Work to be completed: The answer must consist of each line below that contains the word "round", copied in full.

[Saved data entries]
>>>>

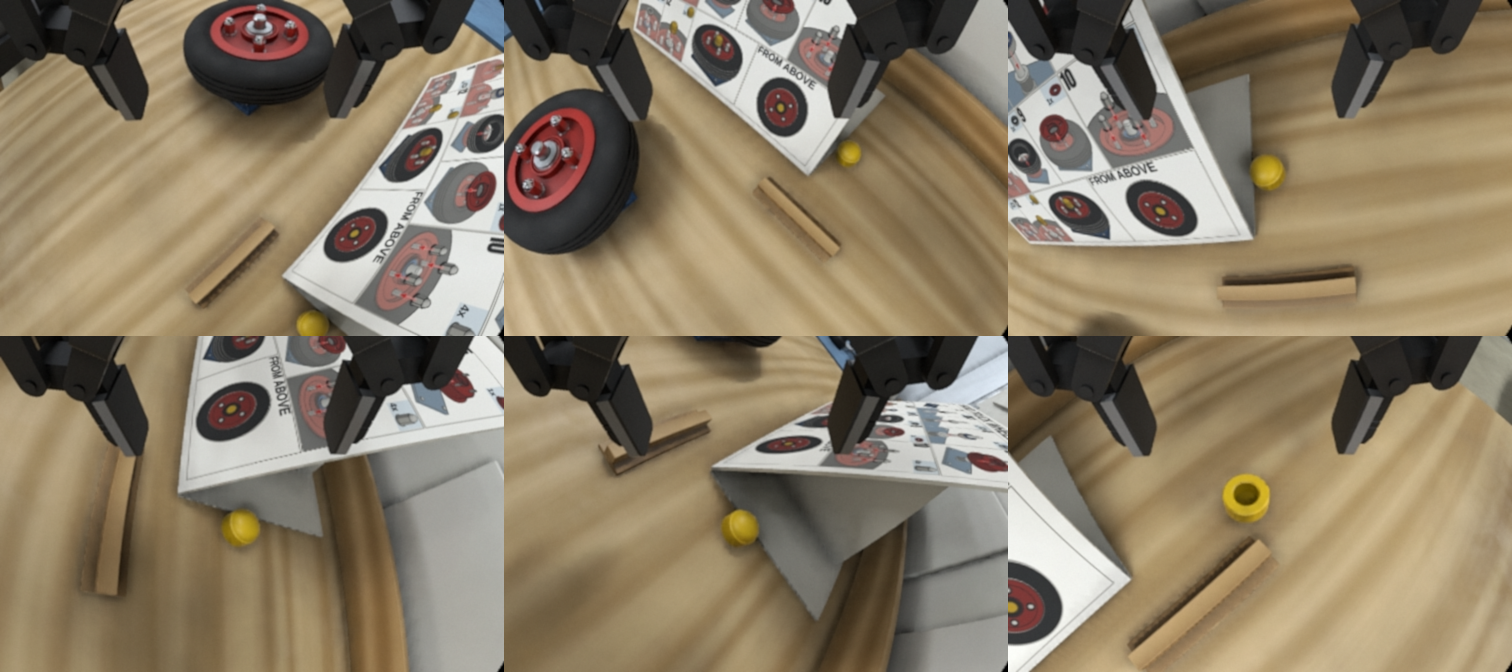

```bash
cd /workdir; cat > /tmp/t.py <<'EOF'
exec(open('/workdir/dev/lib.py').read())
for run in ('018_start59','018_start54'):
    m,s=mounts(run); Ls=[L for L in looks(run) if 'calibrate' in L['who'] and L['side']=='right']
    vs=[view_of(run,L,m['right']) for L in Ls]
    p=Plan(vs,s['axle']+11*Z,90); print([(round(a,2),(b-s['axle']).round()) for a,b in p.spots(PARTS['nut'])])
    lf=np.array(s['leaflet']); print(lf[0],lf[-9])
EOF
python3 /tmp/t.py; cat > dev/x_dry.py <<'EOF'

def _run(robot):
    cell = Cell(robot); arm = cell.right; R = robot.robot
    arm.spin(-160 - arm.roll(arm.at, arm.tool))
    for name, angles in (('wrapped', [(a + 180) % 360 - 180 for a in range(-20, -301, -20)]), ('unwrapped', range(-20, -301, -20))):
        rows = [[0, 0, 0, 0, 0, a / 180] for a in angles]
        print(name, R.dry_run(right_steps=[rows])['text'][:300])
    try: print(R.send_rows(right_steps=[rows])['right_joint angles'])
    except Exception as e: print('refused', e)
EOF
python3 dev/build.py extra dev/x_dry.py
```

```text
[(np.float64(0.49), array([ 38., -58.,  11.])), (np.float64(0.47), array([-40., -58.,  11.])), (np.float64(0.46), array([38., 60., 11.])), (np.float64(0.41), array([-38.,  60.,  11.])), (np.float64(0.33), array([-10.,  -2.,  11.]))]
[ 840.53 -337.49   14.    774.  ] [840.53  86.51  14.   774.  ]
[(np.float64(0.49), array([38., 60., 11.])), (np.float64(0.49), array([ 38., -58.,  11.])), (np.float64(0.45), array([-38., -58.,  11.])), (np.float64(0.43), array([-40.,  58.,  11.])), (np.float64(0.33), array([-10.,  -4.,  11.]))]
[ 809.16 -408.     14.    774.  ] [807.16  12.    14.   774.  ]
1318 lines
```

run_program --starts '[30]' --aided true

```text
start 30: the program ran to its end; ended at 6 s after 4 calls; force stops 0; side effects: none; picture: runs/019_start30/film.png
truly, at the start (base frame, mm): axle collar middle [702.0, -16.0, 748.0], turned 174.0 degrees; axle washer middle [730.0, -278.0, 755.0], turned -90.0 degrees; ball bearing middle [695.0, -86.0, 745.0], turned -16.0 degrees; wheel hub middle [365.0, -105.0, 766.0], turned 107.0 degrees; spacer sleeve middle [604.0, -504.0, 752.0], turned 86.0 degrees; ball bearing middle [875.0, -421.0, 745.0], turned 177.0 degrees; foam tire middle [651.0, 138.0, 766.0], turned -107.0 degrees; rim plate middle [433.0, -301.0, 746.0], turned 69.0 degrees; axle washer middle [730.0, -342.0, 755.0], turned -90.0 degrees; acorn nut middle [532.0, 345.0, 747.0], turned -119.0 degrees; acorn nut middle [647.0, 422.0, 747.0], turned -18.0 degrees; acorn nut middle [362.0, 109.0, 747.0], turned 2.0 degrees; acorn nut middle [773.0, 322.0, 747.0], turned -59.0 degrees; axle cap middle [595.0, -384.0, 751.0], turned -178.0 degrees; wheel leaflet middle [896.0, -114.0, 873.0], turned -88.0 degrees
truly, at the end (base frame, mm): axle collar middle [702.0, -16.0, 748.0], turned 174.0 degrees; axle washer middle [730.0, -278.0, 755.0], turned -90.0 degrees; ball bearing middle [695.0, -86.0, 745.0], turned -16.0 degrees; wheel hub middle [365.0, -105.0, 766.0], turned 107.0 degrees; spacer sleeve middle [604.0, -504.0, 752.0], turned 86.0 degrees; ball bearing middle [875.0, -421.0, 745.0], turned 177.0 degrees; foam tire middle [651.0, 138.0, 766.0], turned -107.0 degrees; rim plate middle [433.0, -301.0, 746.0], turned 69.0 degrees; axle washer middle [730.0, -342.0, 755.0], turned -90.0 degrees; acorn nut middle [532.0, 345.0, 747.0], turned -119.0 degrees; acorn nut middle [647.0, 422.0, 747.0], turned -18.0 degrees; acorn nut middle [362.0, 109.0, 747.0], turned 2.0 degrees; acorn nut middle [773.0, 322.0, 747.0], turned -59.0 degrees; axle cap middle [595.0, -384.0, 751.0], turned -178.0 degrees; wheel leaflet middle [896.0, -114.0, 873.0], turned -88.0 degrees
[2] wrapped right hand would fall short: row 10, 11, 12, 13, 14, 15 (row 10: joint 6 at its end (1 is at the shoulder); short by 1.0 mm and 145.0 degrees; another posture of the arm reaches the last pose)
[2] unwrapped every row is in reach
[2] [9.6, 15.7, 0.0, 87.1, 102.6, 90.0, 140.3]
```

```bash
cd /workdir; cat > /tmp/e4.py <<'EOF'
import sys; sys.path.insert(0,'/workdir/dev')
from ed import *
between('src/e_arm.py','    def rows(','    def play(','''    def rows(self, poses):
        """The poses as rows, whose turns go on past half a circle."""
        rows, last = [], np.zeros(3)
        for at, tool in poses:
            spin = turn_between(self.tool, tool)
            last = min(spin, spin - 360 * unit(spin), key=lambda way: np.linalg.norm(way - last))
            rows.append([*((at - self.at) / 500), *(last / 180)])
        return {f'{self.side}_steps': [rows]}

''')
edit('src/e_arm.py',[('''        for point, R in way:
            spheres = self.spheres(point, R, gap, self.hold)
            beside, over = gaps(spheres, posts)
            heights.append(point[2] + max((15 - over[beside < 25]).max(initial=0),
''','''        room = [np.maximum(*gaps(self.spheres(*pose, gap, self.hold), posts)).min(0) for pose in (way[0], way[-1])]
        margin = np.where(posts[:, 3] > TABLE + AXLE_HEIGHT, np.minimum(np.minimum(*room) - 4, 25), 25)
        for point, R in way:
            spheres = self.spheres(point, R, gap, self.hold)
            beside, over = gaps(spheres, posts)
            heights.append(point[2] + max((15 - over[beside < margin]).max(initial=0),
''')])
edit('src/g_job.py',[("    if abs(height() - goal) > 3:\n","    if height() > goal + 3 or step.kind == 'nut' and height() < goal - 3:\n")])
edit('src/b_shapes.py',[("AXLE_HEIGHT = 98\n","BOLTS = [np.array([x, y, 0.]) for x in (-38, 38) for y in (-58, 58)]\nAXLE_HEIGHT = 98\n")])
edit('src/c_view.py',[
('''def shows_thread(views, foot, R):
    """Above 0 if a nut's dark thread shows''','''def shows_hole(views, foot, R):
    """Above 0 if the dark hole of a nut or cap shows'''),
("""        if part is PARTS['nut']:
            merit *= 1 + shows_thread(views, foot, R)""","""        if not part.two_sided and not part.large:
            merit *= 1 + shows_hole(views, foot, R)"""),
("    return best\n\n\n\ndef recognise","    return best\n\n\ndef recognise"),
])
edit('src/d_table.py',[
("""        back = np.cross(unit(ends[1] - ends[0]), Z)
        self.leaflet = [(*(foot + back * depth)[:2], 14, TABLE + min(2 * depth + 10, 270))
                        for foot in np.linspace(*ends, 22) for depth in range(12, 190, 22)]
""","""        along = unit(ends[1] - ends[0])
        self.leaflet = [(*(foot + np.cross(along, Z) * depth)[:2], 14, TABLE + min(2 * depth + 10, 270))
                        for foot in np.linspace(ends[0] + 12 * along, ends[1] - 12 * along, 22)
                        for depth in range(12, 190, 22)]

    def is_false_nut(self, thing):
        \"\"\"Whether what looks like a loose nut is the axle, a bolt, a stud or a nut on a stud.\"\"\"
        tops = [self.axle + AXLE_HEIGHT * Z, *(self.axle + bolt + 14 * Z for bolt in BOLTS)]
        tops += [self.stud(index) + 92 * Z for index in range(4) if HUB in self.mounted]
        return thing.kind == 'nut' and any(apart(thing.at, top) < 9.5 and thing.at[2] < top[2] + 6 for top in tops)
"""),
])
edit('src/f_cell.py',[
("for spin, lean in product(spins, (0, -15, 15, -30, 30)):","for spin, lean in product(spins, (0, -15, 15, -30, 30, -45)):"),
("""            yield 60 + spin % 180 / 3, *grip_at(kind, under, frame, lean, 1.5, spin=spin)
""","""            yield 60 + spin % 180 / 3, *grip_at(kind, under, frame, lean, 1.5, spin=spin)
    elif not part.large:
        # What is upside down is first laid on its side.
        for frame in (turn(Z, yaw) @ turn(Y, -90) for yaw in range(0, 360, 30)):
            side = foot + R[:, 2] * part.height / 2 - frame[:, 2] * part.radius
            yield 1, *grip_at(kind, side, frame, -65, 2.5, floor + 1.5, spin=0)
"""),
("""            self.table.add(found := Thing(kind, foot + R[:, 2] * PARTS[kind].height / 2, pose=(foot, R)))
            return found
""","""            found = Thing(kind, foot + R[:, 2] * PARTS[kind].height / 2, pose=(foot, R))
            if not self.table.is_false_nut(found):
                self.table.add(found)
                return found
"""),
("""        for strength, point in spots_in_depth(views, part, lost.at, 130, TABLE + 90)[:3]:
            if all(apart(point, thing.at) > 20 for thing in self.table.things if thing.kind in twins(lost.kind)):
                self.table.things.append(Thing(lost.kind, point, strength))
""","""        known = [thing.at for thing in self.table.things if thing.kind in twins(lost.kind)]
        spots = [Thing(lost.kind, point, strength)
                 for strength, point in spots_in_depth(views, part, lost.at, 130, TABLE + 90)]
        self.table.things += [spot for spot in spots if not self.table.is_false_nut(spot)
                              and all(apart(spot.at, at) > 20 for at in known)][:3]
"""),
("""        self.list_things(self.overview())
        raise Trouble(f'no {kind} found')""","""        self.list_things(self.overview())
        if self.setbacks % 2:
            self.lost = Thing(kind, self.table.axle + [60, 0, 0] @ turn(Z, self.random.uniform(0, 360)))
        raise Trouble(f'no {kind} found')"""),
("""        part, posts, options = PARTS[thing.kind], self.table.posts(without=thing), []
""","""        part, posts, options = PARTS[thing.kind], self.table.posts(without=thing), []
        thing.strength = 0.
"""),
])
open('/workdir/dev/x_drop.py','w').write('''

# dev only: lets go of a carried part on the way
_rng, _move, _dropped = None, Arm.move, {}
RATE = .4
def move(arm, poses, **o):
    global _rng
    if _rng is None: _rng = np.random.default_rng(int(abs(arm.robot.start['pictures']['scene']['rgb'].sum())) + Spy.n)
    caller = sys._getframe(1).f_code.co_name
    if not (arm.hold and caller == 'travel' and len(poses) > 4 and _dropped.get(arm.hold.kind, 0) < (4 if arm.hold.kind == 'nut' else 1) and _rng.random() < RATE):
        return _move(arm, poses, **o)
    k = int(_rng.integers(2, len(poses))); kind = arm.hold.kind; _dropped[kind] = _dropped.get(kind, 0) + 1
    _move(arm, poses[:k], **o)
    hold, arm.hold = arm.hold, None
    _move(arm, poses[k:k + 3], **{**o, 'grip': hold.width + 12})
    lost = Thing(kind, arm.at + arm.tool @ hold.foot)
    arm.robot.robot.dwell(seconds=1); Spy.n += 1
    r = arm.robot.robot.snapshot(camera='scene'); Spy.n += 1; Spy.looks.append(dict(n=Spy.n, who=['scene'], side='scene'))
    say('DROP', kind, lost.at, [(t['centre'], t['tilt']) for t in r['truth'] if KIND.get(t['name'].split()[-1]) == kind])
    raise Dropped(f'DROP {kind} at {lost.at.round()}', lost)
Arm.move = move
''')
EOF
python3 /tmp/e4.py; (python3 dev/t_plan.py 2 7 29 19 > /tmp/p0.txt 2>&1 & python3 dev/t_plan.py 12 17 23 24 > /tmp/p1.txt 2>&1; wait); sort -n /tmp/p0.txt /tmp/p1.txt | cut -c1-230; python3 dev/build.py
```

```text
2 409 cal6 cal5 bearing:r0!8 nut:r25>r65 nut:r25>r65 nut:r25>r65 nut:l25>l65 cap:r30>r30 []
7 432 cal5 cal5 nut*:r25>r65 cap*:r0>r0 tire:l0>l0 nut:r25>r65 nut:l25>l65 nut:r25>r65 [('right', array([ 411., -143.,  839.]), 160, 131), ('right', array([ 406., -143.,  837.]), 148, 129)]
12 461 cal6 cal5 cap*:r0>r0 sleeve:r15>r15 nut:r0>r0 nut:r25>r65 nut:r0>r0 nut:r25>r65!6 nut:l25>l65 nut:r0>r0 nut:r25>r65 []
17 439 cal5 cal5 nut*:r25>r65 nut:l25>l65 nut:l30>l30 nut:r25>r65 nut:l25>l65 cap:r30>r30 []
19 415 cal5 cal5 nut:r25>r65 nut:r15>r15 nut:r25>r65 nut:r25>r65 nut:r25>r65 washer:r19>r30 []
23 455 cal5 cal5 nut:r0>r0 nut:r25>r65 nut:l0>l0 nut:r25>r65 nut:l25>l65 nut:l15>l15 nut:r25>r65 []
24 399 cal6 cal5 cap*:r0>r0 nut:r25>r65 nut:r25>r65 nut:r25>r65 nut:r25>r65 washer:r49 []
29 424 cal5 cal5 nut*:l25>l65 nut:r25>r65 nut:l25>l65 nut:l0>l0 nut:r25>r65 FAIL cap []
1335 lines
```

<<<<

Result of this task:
    p=Plan(vs,s['axle']+11*Z,90); print([(round(a,2),(b-s['axle']).round()) for a,b in p.spots(PARTS['nut'])])
    raise Dropped(f'DROP {kind} at {lost.at.round()}', lost)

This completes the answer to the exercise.